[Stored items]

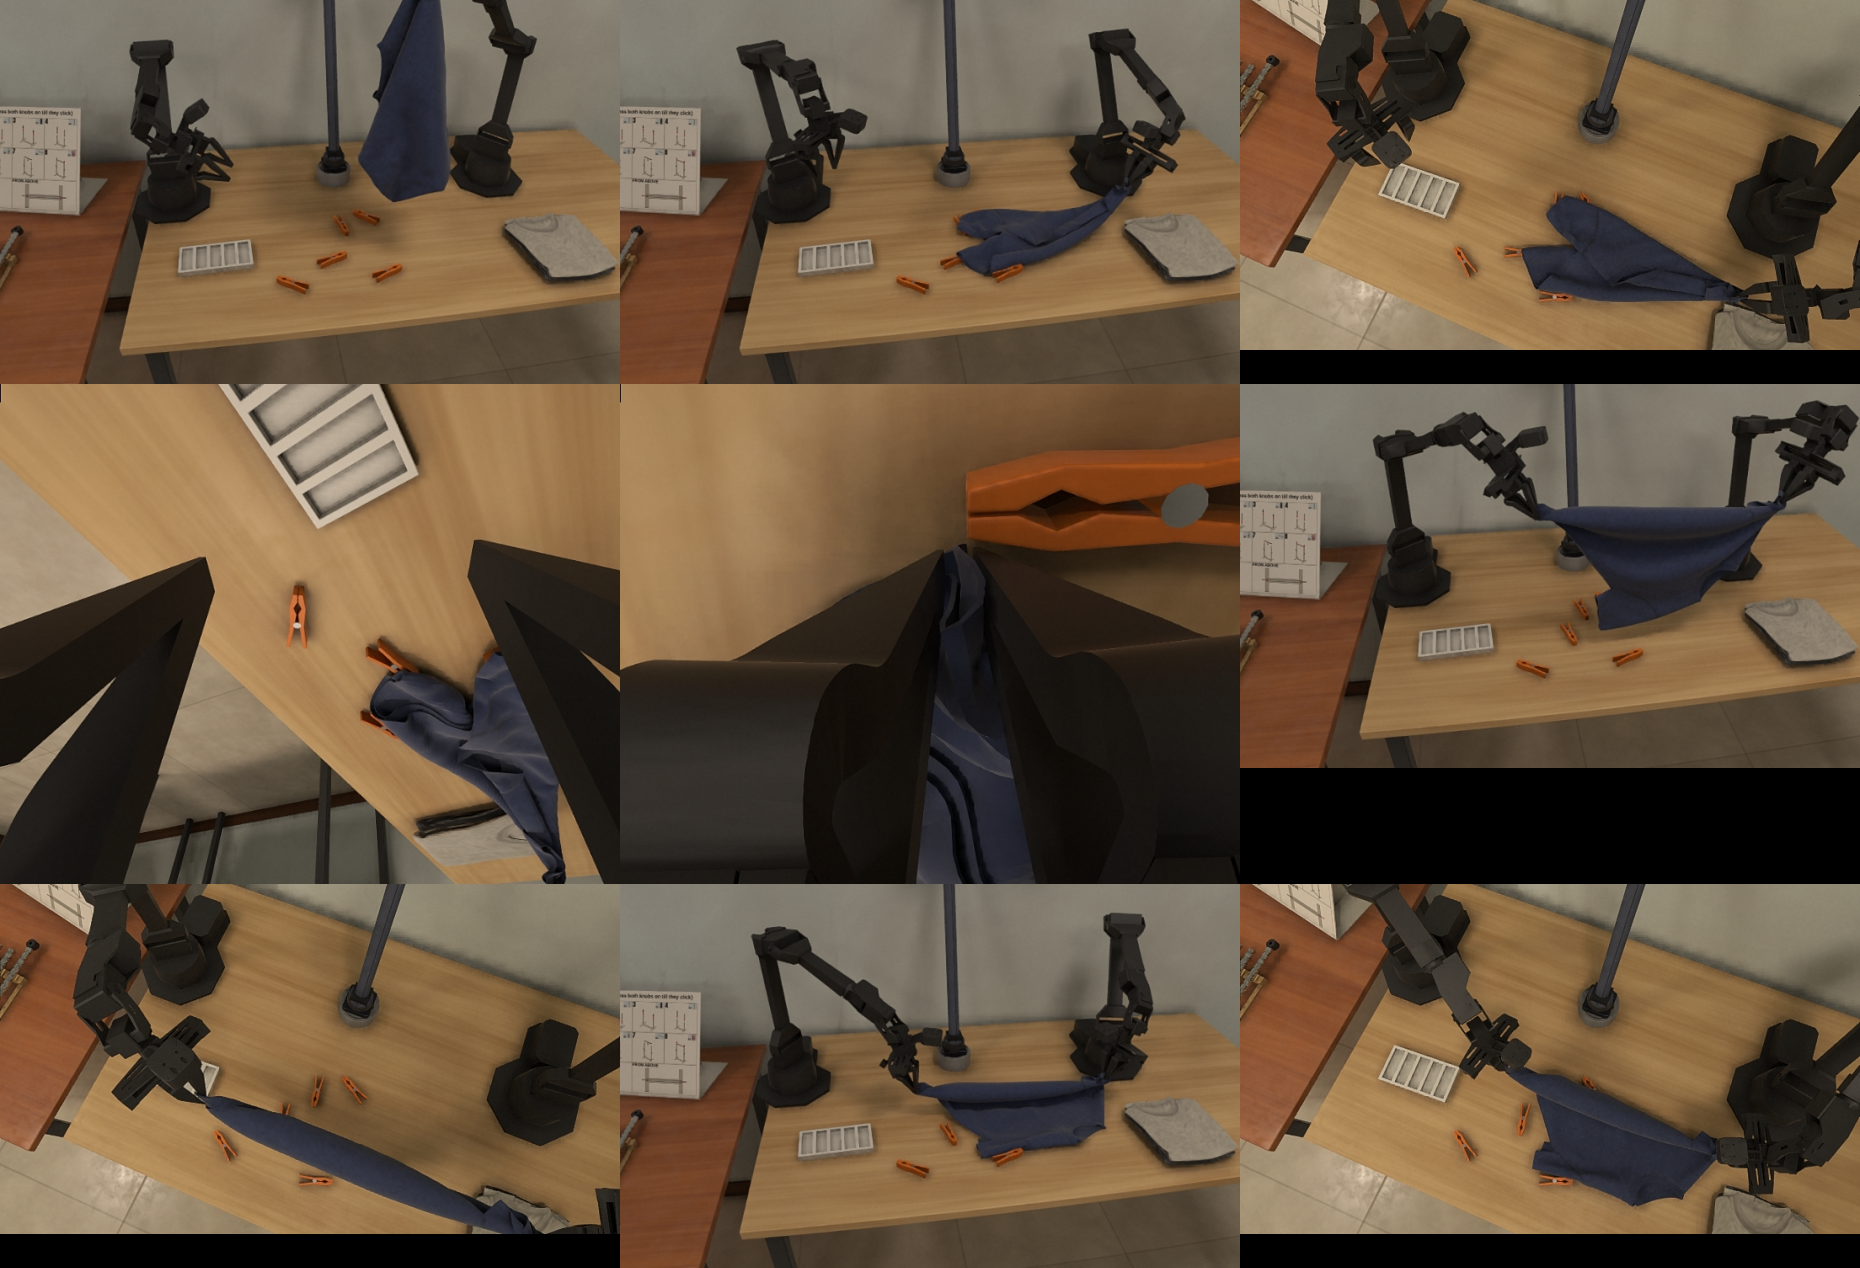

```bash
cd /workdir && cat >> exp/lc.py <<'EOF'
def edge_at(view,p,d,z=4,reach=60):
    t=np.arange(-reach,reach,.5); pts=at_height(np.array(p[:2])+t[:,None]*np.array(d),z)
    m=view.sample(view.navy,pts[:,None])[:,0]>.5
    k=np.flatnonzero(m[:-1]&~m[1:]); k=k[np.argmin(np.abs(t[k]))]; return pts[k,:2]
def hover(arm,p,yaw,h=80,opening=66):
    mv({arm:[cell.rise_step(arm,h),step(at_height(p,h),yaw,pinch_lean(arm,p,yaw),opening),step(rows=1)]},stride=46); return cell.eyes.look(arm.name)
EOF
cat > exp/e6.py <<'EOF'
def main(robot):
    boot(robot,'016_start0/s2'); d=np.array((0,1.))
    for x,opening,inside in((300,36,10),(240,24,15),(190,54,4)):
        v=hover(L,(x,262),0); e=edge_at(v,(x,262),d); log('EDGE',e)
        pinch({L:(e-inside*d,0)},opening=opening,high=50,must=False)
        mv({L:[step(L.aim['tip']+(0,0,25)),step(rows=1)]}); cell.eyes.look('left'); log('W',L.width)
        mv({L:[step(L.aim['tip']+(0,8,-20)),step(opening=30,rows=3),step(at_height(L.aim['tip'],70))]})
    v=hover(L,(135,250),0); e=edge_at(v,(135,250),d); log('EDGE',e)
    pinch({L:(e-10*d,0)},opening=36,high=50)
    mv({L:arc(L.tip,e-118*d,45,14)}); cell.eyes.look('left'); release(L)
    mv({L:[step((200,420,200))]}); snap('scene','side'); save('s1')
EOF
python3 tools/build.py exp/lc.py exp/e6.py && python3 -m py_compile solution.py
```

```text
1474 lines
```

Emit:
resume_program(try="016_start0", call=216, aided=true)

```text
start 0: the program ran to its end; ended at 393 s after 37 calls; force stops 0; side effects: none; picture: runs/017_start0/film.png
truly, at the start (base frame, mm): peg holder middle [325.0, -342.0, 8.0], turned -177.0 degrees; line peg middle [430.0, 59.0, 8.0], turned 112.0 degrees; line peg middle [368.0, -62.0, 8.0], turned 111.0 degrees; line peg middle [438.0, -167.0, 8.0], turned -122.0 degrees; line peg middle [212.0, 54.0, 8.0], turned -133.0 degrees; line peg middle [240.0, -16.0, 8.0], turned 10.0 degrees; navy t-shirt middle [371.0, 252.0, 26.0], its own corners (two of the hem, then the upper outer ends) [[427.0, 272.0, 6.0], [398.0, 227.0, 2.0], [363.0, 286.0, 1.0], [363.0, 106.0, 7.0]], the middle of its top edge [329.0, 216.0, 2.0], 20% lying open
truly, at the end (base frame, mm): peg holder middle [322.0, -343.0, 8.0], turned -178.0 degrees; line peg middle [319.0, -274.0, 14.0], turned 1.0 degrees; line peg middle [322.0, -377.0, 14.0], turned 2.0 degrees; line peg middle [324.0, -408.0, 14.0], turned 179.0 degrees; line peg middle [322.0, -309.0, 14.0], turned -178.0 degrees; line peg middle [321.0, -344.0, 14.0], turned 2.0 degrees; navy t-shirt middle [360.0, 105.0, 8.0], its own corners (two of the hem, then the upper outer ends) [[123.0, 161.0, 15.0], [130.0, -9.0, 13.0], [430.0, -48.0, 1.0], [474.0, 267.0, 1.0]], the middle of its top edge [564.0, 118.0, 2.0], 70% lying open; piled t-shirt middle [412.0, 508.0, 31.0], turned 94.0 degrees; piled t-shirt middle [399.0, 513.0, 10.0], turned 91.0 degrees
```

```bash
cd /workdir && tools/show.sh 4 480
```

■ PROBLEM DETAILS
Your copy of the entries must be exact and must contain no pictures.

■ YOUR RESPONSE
```bash
cd /workdir && cat >> exp/lc.py <<'EOF'
def edge_at(view,p,d,z=4,reach=60):
    t=np.arange(-reach,reach,.5); pts=at_height(np.array(p[:2])+t[:,None]*np.array(d),z)
    m=view.sample(view.navy,pts[:,None])[:,0]>.5
    k=np.flatnonzero(m[:-1]&~m[1:]); k=k[np.argmin(np.abs(t[k]))]; return pts[k,:2]
def hover(arm,p,yaw,h=80,opening=66):
    mv({arm:[cell.rise_step(arm,h),step(at_height(p,h),yaw,pinch_lean(arm,p,yaw),opening),step(rows=1)]},stride=46); return cell.eyes.look(arm.name)
EOF
cat > exp/e6.py <<'EOF'
def main(robot):
    boot(robot,'016_start0/s2'); d=np.array((0,1.))
    for x,opening,inside in((300,36,10),(240,24,15),(190,54,4)):
        v=hover(L,(x,262),0); e=edge_at(v,(x,262),d); log('EDGE',e)
        pinch({L:(e-inside*d,0)},opening=opening,high=50,must=False)
        mv({L:[step(L.aim['tip']+(0,0,25)),step(rows=1)]}); cell.eyes.look('left'); log('W',L.width)
        mv({L:[step(L.aim['tip']+(0,8,-20)),step(opening=30,rows=3),step(at_height(L.aim['tip'],70))]})
    v=hover(L,(135,250),0); e=edge_at(v,(135,250),d); log('EDGE',e)
    pinch({L:(e-10*d,0)},opening=36,high=50)
    mv({L:arc(L.tip,e-118*d,45,14)}); cell.eyes.look('left'); release(L)
    mv({L:[step((200,420,200))]}); snap('scene','side'); save('s1')
EOF
python3 tools/build.py exp/lc.py exp/e6.py && python3 -m py_compile solution.py
```

```text
1474 lines
```

Emit:
resume_program(try="016_start0", call=216, aided=true)

```text
start 0: the program ran to its end; ended at 393 s after 37 calls; force stops 0; side effects: none; picture: runs/017_start0/film.png
truly, at the start (base frame, mm): peg holder middle [325.0, -342.0, 8.0], turned -177.0 degrees; line peg middle [430.0, 59.0, 8.0], turned 112.0 degrees; line peg middle [368.0, -62.0, 8.0], turned 111.0 degrees; line peg middle [438.0, -167.0, 8.0], turned -122.0 degrees; line peg middle [212.0, 54.0, 8.0], turned -133.0 degrees; line peg middle [240.0, -16.0, 8.0], turned 10.0 degrees; navy t-shirt middle [371.0, 252.0, 26.0], its own corners (two of the hem, then the upper outer ends) [[427.0, 272.0, 6.0], [398.0, 227.0, 2.0], [363.0, 286.0, 1.0], [363.0, 106.0, 7.0]], the middle of its top edge [329.0, 216.0, 2.0], 20% lying open
truly, at the end (base frame, mm): peg holder middle [322.0, -343.0, 8.0], turned -178.0 degrees; line peg middle [319.0, -274.0, 14.0], turned 1.0 degrees; line peg middle [322.0, -377.0, 14.0], turned 2.0 degrees; line peg middle [324.0, -408.0, 14.0], turned 179.0 degrees; line peg middle [322.0, -309.0, 14.0], turned -178.0 degrees; line peg middle [321.0, -344.0, 14.0], turned 2.0 degrees; navy t-shirt middle [360.0, 105.0, 8.0], its own corners (two of the hem, then the upper outer ends) [[123.0, 161.0, 15.0], [130.0, -9.0, 13.0], [430.0, -48.0, 1.0], [474.0, 267.0, 1.0]], the middle of its top edge [564.0, 118.0, 2.0], 70% lying open; piled t-shirt middle [412.0, 508.0, 31.0], turned 94.0 degrees; piled t-shirt middle [399.0, 513.0, 10.0], turned 91.0 degrees
```

```bash
cd /workdir && tools/show.sh 4 480
```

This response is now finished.